Will all of that be enough to win? Probably not. New York remains a very Democratic town, and Adams has been a failure and an embarrassment; in a two-person race, Cuomo surely has the edge. But what if it isn’t a two-person race? An angry left-wing candidate could well decide to run in the general election on the Working Families Party line, and if Cuomo’s primary win was ugly enough he could cut meaningfully into Cuomo’s left flank. Meanwhile, Adams could consolidate New York’s Republican vote so that, whether Curtis Sliwa bothers to run or not, he isn’t a factor. Would that be enough to put Adams over the top?
Maybe! Remember that New York doesn’t use ranked-choice voting for general elections, only for primaries. In a three-way race (or five-way, counting Sliwa and Jim Walden as well as the hypothetical WFP candidate), Adams only has to get a plurality. That’s a lot more plausible than being a majority’s second choice.
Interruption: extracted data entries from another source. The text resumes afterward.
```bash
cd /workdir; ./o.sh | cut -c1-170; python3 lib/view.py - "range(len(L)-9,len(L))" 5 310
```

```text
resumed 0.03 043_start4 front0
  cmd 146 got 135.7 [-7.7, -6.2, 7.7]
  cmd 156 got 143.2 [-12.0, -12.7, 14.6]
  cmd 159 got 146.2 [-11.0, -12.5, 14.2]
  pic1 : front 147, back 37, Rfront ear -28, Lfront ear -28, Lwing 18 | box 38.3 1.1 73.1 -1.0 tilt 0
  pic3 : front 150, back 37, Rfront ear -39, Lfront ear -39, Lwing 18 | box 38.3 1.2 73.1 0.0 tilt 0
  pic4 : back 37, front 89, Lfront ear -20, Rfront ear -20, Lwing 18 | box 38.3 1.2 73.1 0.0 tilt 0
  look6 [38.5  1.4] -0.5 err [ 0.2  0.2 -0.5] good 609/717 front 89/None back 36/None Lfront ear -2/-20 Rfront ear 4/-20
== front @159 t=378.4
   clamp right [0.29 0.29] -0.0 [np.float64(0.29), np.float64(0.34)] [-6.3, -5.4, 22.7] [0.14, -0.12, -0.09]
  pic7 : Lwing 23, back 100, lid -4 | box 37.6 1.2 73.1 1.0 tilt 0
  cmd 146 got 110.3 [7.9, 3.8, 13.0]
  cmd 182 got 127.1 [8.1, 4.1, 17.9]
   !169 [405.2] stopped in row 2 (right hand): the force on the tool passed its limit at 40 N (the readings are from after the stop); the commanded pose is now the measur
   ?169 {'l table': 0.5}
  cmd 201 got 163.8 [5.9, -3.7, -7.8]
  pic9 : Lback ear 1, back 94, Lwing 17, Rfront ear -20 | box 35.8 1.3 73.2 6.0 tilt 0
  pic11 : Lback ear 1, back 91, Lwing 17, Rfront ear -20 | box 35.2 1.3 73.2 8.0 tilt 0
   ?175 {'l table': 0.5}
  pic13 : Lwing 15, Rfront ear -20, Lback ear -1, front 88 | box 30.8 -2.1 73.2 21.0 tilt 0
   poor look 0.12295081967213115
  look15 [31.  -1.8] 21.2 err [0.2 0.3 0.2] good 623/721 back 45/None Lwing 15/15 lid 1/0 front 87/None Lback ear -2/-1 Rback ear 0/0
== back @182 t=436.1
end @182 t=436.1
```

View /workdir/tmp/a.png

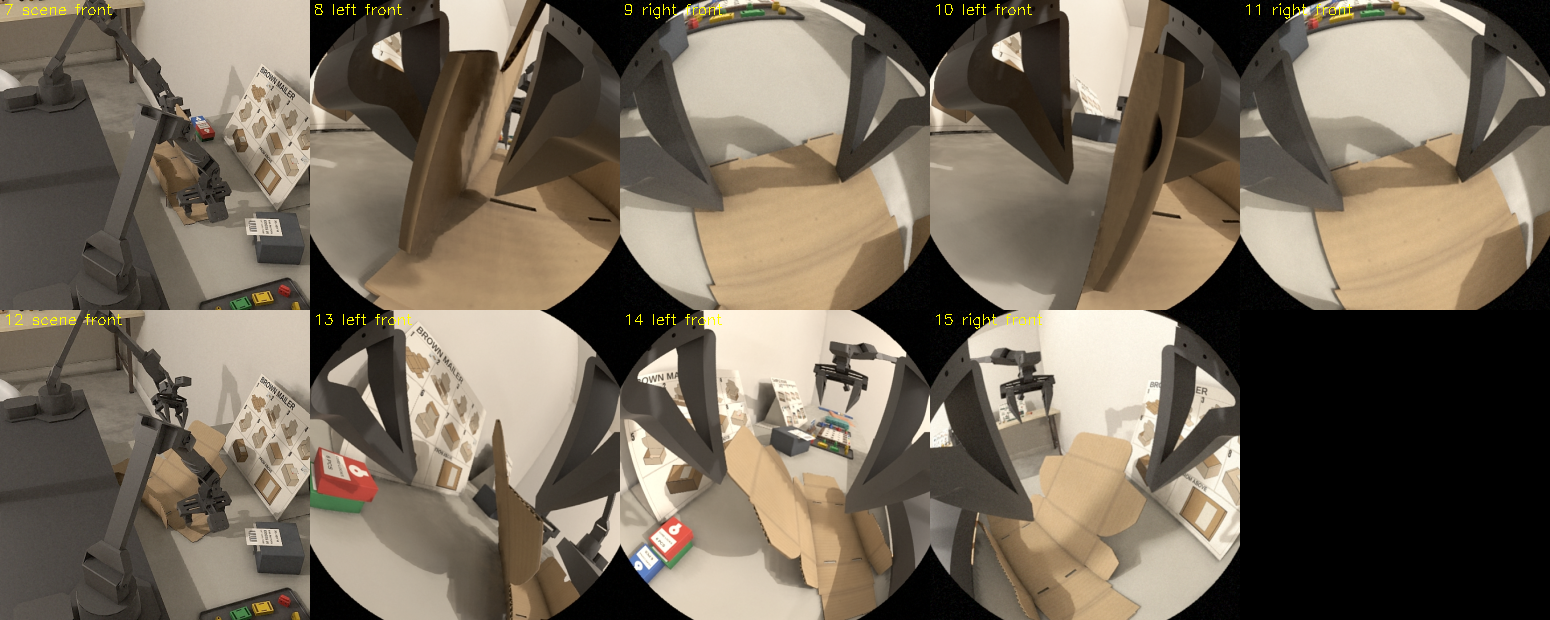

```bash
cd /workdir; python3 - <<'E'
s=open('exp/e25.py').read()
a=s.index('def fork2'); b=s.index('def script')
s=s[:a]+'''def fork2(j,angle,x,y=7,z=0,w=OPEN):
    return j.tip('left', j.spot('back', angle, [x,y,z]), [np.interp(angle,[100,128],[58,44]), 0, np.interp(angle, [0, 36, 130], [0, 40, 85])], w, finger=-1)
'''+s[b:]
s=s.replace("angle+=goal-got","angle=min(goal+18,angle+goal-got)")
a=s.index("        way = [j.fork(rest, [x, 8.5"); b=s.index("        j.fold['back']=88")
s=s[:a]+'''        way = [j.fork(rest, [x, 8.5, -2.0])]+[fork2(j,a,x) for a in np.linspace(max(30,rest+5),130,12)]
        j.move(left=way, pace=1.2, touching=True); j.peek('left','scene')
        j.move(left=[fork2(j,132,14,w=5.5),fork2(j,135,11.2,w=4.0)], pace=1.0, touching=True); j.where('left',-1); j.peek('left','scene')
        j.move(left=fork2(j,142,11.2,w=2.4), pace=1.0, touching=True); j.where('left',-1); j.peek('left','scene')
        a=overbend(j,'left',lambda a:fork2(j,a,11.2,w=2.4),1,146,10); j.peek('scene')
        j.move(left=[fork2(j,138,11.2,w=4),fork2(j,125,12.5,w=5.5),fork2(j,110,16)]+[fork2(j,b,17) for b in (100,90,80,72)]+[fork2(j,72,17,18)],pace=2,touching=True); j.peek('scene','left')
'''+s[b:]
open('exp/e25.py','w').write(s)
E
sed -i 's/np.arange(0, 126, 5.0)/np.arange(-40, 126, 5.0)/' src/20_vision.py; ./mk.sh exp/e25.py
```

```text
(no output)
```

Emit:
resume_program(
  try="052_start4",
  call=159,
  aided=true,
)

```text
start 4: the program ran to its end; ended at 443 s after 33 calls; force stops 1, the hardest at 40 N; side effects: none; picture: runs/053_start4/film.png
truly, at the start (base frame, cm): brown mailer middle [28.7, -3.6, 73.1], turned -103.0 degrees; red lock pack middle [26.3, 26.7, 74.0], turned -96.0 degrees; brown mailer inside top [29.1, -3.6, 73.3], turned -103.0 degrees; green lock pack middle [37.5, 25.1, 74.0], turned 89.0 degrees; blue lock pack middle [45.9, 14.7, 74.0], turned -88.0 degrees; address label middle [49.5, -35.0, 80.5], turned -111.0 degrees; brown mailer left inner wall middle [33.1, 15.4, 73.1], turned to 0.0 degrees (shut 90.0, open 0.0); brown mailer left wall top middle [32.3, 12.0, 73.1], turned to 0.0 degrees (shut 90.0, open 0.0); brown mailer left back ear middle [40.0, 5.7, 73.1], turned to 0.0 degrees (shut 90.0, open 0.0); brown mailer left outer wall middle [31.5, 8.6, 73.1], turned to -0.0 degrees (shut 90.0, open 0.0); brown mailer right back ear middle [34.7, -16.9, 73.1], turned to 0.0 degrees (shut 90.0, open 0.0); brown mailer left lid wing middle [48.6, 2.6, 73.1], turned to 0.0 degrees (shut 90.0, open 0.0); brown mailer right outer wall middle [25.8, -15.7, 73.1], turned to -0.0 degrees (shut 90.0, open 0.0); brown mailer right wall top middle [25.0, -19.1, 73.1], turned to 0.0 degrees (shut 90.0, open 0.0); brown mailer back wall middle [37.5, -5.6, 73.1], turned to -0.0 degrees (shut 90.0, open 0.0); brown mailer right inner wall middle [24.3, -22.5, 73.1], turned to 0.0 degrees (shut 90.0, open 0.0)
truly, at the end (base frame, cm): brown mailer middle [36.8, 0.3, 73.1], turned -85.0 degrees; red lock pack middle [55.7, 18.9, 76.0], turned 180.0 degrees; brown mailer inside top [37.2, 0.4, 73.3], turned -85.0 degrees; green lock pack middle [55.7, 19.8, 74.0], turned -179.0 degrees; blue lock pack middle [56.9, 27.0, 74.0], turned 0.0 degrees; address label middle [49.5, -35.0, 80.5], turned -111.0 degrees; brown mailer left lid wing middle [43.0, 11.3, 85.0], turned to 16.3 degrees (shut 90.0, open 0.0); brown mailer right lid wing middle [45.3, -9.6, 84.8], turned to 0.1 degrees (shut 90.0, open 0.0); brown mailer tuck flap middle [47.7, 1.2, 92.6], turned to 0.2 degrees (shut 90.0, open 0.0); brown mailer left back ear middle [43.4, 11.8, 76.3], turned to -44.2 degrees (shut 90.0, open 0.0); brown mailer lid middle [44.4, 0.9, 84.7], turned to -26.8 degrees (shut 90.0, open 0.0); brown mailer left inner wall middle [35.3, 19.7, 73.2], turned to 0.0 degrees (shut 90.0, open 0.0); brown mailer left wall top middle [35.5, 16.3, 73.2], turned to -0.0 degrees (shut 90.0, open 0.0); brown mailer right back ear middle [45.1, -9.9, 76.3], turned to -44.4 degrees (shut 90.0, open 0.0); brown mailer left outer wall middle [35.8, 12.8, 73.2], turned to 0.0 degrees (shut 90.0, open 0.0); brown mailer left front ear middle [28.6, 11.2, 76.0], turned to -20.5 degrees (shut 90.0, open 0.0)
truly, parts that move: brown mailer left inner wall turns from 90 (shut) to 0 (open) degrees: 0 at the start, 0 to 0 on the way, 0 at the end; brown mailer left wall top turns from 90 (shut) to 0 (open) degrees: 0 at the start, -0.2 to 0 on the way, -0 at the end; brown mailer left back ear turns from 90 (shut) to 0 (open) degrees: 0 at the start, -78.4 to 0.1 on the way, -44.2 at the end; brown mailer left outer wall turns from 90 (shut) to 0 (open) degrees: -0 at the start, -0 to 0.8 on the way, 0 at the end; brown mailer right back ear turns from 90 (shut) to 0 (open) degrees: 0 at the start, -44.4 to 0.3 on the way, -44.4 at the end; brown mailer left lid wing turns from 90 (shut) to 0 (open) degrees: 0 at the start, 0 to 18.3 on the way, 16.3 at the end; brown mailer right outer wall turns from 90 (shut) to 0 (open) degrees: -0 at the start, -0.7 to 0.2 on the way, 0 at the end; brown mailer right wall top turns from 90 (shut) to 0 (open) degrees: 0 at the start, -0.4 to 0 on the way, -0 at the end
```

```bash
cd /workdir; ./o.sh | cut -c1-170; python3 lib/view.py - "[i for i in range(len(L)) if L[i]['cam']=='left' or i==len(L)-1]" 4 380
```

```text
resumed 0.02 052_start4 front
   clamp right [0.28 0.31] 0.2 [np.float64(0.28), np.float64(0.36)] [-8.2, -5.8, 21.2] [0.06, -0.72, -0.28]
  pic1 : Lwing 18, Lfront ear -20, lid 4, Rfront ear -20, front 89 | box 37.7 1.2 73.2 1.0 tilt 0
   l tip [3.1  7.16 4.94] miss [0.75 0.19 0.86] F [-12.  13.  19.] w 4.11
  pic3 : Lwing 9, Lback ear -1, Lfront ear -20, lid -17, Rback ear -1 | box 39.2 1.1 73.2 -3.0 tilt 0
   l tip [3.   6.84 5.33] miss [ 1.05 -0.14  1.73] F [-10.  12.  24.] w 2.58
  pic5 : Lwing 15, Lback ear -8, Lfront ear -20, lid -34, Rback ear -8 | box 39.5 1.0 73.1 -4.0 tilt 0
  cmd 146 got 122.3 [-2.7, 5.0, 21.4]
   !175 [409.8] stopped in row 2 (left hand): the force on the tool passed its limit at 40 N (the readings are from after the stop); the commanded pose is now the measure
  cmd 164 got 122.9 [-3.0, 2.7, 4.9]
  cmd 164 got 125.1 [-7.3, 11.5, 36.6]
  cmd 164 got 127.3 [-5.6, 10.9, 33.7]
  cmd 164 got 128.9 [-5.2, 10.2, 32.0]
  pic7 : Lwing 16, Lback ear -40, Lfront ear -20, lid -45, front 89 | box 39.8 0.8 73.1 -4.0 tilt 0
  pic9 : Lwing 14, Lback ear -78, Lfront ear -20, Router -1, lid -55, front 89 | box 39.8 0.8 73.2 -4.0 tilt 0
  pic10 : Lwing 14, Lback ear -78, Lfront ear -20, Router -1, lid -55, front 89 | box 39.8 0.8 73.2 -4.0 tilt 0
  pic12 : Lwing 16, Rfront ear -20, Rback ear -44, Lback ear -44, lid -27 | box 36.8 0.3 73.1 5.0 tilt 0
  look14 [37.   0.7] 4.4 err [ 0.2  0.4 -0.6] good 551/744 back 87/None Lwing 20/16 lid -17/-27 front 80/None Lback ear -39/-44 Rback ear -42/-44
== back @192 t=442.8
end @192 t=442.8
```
The smart money is surely still on Adams losing and Cuomo being the next mayor of New York City. But that prospect is depressing for a reason. And when they don’t like the choices they are given, the voters sometimes surprise us by not doing what they are “supposed” to do.
My fear is that in a four way race in November the center-left to center-right majority will be split three ways between Adams (I), Cuomo (D), and Sliwa (R), and that far-left Mamdani (WFP) will win with a slim plurality.